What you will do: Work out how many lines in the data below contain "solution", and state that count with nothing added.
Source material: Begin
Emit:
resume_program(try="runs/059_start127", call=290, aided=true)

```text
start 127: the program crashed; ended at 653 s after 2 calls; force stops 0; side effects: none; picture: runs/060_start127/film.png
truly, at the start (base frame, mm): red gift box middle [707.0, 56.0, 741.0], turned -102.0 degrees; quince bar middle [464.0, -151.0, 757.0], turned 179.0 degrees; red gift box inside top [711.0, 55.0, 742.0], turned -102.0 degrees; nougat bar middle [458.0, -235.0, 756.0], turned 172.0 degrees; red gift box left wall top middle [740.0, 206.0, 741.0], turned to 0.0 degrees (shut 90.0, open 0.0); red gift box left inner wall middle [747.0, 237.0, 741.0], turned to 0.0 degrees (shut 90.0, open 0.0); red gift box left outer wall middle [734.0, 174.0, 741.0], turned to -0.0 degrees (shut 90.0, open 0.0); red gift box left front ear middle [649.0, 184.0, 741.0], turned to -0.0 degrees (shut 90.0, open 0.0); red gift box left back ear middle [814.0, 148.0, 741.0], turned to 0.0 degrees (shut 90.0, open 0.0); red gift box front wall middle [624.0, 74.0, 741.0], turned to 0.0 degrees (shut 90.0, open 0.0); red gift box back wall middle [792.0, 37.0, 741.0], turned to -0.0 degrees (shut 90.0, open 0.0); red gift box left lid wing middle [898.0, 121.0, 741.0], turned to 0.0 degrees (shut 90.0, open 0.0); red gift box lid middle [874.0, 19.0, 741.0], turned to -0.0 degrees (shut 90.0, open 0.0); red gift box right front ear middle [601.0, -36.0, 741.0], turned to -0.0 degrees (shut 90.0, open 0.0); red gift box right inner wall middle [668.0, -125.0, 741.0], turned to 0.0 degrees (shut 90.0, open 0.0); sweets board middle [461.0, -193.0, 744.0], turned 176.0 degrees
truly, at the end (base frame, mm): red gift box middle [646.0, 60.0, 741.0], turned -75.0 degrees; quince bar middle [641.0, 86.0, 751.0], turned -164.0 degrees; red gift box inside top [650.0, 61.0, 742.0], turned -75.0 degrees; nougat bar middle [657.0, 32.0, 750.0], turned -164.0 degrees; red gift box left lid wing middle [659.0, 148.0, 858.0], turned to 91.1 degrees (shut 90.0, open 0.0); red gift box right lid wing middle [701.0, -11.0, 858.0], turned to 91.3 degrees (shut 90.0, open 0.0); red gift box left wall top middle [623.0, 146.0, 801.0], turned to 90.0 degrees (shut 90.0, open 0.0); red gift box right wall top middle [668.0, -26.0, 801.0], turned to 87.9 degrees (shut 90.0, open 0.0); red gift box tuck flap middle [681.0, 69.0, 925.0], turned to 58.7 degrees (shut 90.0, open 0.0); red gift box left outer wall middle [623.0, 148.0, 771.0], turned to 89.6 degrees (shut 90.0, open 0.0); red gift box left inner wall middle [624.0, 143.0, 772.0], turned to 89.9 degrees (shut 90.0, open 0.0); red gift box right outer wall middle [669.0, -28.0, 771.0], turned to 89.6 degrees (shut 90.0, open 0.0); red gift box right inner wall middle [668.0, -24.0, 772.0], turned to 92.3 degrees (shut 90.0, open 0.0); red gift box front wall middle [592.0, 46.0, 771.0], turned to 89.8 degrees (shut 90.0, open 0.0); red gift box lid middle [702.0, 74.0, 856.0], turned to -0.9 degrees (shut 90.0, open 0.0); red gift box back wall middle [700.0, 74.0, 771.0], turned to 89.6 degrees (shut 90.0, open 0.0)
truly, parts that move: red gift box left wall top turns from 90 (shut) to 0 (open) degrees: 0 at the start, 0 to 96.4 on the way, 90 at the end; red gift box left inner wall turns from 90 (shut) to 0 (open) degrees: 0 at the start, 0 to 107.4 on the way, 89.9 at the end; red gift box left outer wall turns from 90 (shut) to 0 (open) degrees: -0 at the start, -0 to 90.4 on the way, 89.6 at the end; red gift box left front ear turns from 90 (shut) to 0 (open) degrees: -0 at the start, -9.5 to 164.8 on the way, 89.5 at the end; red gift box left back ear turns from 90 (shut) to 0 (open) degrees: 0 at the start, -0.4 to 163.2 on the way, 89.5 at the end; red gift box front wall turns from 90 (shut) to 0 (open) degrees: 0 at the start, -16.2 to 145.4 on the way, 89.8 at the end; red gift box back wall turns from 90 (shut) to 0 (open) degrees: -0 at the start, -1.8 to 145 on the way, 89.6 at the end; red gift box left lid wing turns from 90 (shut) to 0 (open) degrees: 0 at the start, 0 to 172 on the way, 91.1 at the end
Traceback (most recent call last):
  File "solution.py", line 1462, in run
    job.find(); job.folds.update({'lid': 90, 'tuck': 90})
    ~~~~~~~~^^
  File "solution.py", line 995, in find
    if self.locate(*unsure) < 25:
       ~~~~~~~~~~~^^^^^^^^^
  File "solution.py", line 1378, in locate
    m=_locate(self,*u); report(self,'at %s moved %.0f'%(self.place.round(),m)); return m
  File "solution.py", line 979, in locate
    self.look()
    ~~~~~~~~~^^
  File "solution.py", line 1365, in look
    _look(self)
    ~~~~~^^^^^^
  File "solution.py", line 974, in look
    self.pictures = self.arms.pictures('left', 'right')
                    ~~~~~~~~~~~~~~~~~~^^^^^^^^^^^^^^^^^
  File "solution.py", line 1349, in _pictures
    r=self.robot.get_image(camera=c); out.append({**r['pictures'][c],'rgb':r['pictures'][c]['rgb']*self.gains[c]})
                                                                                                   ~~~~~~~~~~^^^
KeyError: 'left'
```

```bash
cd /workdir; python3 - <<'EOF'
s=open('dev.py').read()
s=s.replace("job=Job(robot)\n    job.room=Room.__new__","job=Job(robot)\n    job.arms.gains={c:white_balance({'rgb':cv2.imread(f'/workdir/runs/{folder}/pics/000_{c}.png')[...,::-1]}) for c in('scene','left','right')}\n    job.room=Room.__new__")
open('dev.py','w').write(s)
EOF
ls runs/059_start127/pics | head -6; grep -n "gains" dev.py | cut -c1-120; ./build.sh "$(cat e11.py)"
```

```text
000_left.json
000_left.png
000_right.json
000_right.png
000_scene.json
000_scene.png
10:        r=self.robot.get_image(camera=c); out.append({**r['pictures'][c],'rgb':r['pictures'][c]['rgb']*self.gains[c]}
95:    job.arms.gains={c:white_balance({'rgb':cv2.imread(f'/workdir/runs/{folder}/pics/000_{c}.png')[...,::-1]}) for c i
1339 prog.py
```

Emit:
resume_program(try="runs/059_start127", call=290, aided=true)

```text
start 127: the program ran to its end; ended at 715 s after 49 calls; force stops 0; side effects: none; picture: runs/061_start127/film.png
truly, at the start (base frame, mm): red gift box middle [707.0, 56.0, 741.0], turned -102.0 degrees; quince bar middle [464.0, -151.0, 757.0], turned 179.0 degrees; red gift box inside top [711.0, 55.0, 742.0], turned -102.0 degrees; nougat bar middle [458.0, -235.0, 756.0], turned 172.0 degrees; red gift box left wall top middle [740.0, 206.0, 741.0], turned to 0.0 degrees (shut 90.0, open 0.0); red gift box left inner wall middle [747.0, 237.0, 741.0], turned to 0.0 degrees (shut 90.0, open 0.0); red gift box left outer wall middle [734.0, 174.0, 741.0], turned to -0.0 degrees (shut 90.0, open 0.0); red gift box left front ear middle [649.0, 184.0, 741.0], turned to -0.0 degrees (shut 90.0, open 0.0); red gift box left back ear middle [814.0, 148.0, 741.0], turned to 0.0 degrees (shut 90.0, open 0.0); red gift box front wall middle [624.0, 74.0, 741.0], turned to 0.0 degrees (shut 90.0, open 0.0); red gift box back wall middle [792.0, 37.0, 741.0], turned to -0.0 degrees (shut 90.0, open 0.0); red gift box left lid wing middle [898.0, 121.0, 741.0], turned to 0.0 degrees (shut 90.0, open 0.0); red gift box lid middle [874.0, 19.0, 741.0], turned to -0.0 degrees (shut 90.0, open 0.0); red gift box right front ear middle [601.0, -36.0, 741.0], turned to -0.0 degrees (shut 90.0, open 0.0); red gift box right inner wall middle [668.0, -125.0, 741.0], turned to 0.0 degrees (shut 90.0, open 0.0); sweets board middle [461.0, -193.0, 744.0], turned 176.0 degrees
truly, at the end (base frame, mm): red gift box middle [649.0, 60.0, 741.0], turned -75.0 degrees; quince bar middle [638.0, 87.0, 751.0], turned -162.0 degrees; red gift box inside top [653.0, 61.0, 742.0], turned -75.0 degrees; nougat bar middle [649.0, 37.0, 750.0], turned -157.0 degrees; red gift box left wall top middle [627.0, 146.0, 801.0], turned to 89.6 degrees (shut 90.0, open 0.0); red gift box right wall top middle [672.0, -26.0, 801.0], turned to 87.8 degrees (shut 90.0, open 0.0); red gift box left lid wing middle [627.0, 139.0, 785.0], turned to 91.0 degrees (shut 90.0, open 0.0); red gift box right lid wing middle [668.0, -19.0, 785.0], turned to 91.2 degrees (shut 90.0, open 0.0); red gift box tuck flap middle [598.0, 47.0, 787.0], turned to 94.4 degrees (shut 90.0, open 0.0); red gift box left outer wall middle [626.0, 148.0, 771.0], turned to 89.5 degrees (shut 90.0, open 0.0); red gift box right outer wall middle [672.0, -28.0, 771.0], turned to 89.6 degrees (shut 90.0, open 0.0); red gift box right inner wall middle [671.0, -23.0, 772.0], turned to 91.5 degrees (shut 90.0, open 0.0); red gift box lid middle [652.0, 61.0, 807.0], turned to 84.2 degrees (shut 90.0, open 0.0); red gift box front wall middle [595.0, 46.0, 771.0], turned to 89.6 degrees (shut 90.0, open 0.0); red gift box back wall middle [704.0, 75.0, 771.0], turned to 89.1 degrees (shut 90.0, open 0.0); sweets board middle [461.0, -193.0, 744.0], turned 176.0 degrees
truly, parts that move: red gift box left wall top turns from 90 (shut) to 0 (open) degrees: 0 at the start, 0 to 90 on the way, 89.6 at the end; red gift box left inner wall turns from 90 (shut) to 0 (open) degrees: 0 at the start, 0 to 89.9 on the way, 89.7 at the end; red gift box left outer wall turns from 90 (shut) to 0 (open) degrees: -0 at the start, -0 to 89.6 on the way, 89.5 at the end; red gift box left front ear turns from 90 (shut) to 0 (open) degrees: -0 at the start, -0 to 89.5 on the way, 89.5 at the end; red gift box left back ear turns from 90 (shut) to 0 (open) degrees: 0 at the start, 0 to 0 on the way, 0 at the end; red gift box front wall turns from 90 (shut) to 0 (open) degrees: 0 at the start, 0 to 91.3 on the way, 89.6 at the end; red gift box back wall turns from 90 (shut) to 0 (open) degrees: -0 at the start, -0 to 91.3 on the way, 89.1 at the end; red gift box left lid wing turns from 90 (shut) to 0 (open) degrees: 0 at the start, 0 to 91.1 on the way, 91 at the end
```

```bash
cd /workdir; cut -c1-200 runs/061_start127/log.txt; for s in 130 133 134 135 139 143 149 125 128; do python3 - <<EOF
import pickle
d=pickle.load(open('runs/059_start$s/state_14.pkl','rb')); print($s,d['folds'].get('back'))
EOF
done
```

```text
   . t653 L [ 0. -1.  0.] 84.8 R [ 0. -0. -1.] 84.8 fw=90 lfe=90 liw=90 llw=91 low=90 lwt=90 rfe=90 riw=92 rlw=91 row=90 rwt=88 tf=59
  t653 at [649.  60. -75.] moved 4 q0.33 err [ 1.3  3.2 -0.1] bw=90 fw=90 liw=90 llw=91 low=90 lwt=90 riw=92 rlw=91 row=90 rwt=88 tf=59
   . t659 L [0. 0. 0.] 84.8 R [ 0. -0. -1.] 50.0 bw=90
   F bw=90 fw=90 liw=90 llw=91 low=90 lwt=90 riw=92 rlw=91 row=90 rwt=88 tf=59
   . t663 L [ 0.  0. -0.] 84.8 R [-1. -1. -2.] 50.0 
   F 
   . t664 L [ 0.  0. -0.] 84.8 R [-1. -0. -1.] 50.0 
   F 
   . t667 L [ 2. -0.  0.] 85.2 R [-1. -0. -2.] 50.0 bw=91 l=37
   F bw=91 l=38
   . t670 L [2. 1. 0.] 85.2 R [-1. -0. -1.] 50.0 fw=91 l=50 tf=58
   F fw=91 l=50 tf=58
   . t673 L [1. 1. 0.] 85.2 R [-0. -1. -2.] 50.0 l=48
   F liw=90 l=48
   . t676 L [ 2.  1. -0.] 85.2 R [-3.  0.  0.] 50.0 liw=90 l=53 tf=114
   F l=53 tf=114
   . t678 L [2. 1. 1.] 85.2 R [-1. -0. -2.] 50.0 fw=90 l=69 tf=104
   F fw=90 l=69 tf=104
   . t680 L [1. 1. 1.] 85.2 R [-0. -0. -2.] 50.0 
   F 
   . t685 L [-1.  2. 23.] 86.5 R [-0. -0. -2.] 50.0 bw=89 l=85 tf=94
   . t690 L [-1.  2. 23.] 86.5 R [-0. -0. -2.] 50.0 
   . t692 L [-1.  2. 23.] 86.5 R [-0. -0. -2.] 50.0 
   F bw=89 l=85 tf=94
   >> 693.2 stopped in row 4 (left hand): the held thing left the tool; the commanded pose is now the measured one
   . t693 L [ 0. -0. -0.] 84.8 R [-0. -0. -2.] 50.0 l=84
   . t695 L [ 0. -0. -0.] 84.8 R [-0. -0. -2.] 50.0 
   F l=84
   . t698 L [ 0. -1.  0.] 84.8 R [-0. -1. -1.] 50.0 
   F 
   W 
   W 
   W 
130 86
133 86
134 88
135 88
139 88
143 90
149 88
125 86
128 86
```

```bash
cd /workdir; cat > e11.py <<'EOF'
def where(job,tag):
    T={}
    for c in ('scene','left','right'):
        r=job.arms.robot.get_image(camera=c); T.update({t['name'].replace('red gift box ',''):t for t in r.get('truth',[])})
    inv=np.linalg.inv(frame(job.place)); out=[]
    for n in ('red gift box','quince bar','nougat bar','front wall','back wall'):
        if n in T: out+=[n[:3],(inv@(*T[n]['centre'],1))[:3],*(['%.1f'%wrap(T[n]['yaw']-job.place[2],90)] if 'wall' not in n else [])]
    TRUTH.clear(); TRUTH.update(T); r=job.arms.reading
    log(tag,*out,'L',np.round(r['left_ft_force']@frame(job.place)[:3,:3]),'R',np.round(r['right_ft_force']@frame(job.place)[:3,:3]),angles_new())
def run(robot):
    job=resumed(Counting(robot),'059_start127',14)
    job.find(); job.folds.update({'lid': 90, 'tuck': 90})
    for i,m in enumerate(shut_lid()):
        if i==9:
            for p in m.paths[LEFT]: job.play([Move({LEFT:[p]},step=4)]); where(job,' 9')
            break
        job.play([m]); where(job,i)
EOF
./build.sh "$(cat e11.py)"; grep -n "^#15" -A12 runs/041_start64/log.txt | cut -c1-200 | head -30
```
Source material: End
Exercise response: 7